Barrow and Methvin killed highway patrolmen H.D. Murphy and
Edward Bryant Wheeler on Easter Sunday, April 1, 1934 at the intersection of
Route 114 and Dove Road, near Grapevine, Texas (now Southlake). An eyewitness account said that Barrow and
Parker fired the fatal shots, and this story got widespread coverage before it
was discredited. Methvin later admitted that he fired the first shot, after
assuming that Barrow wanted the officers killed; he also said that Parker
approached the dying officers intending to help them, not to administer the
coup de grace as described by the discredited eyewitness. Barrow joined in,
firing at Patrolman Murphy. It has long been assumed that Parker was asleep in
the back seat when Methvin started shooting, and took no part in the assault.
Public opinion turned
against the couple after the Grapevine murders and resultant negative publicity
During the spring season, the Grapevine killings were
recounted in exaggerated detail, affecting public perception; all four Dallas
daily papers seized on the story told by the eyewitness, a farmer who claimed
to have seen Parker laugh at the way that Murphy's head "bounced like a
rubber ball" on the ground as she shot him.

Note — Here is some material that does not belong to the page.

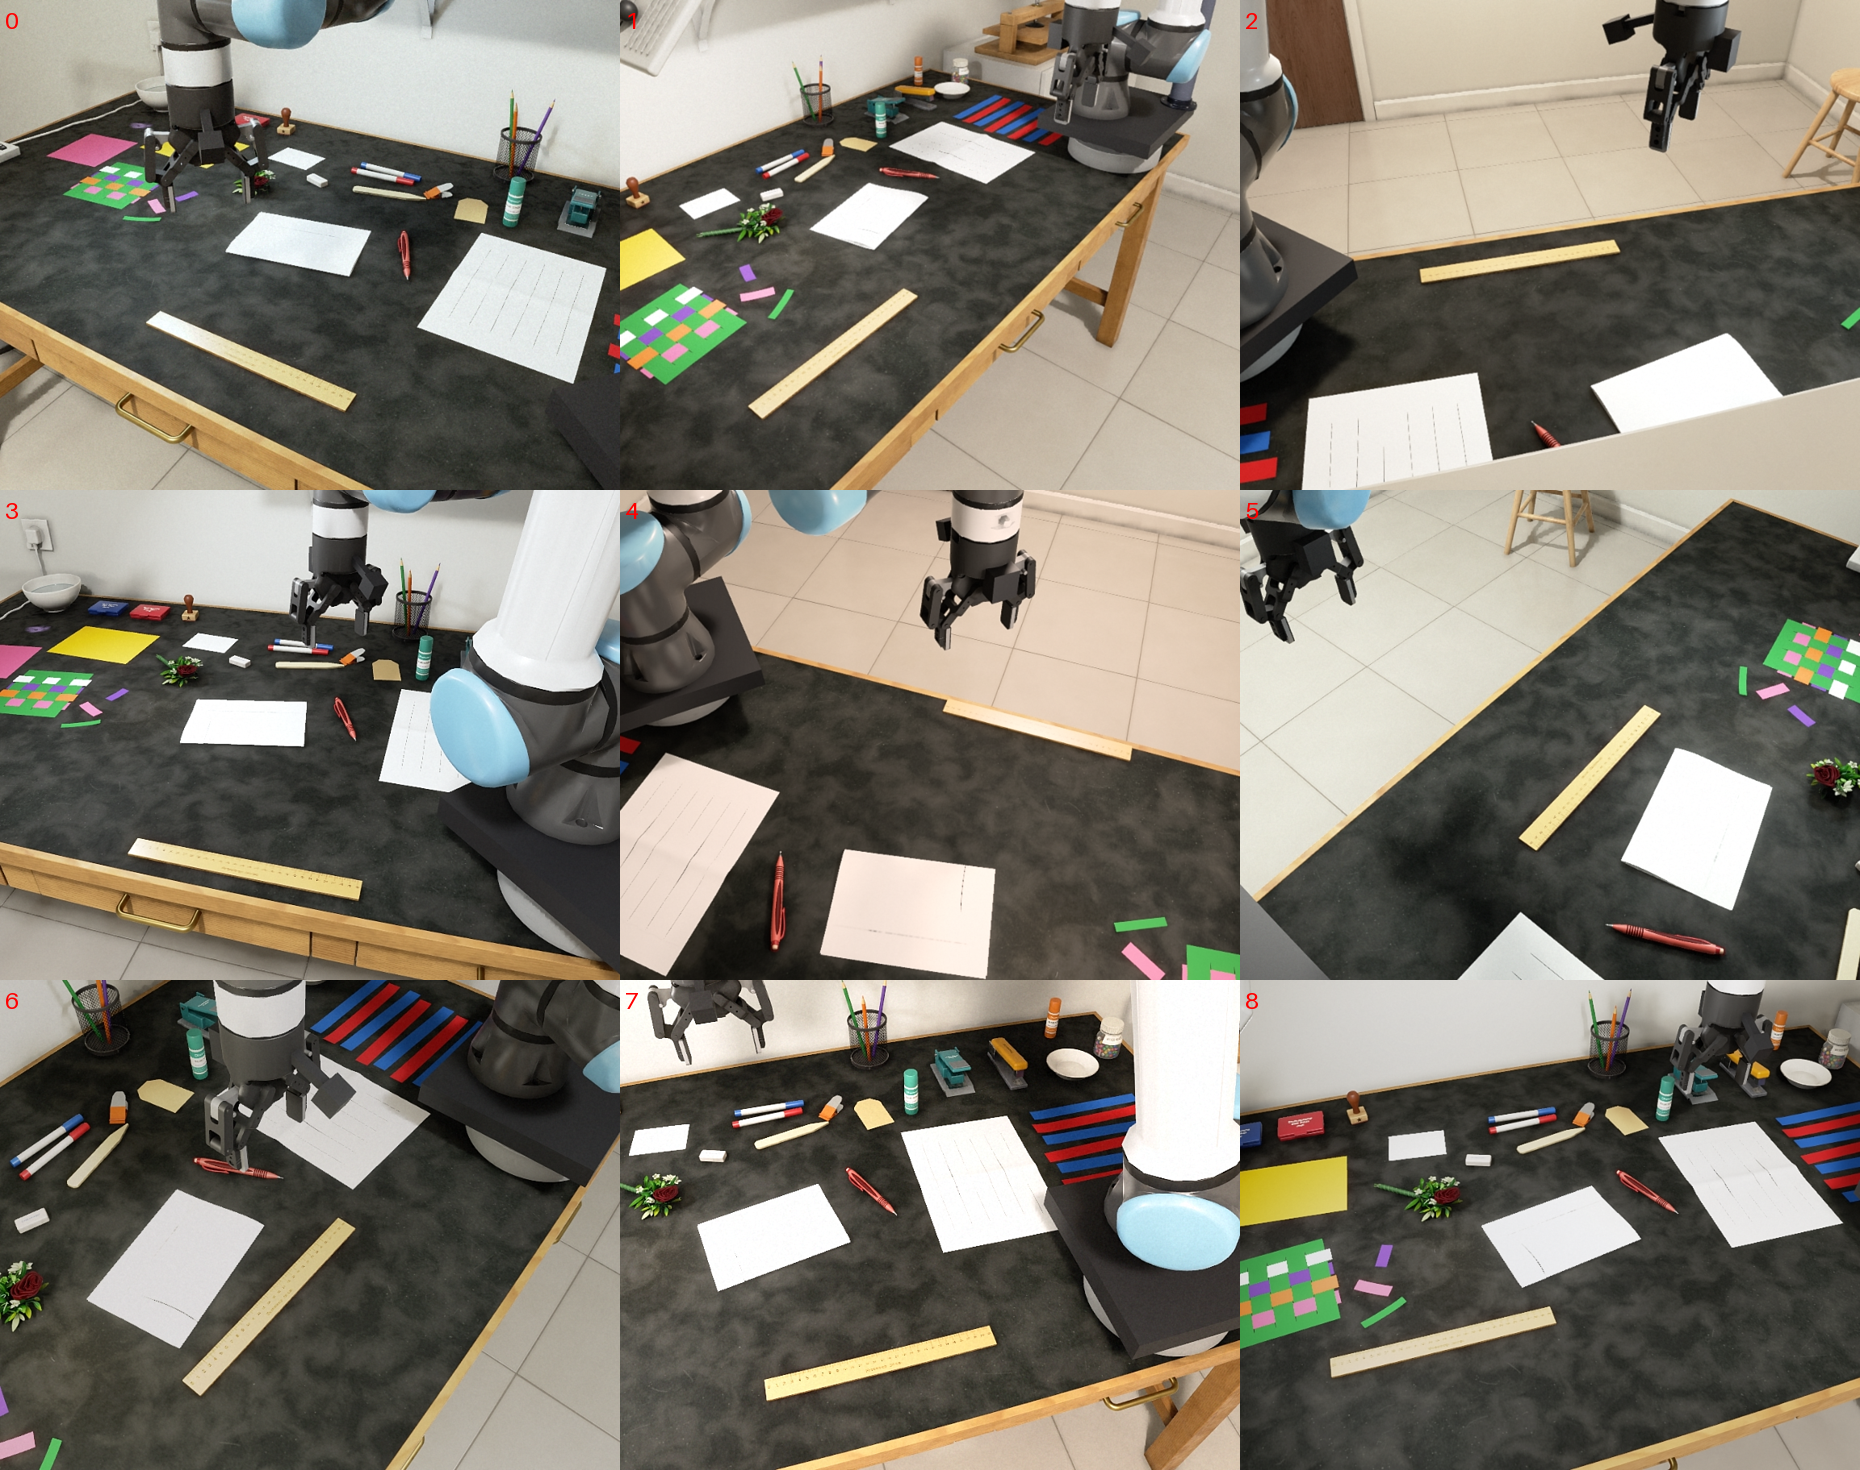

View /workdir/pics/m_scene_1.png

The stories claimed that police found a cigar
butt "with tiny teeth marks", supposedly those of Parker. Several days later, Murphy's fiancée wore her
intended wedding dress to his funeral, attracting photos and newspaper
coverage. The eyewitness's ever-changing
story was soon discredited, but the massive negative publicity increased the
public clamor for the extermination of the Barrow Gang. The outcry galvanized
the authorities into action, and Highway Patrol boss L.G. Phares offered a
reward of $1,000 for "the dead bodies of the Grapevine slayers" — not
their capture, just the bodies. Texas
Governor Ma Ferguson added another reward of $500 for each of the two killers,
which meant that, for the first time, "there was a specific price on
Bonnie's head, since she was so widely believed to have shot H.D. Murphy".
Public hostility increased five days later, when Barrow and
Methvin murdered 60 year-old Constable William "Cal" Campbell, a
widower and father, near Commerce, Oklahoma. They kidnapped Commerce police chief Percy
Boyd, crossed the state line into Kansas, and let him go, giving him a clean
shirt, a few dollars, and a request from Parker to tell the world that she did
not smoke cigars. Boyd identified both Barrow and Parker to authorities, but he
never learned Methvin's name. The resultant arrest warrant for the Campbell
murder specified "Clyde Barrow, Bonnie Parker and John Doe". Historian Knight writes: "For the first
time, Bonnie was seen as a killer, actually pulling the trigger — just like
Clyde. Whatever chance she had for clemency had just been reduced." The Dallas Journal ran a cartoon on its
editorial page, showing an empty electric chair with a sign on it saying
"Reserved", adding the words "Clyde and Bonnie".
Deaths
Barrow and Parker were killed on May 23, 1934, on a rural
road in Bienville Parish, Louisiana. Texas officers Hamer, Hinton, Alcorn, and B.M.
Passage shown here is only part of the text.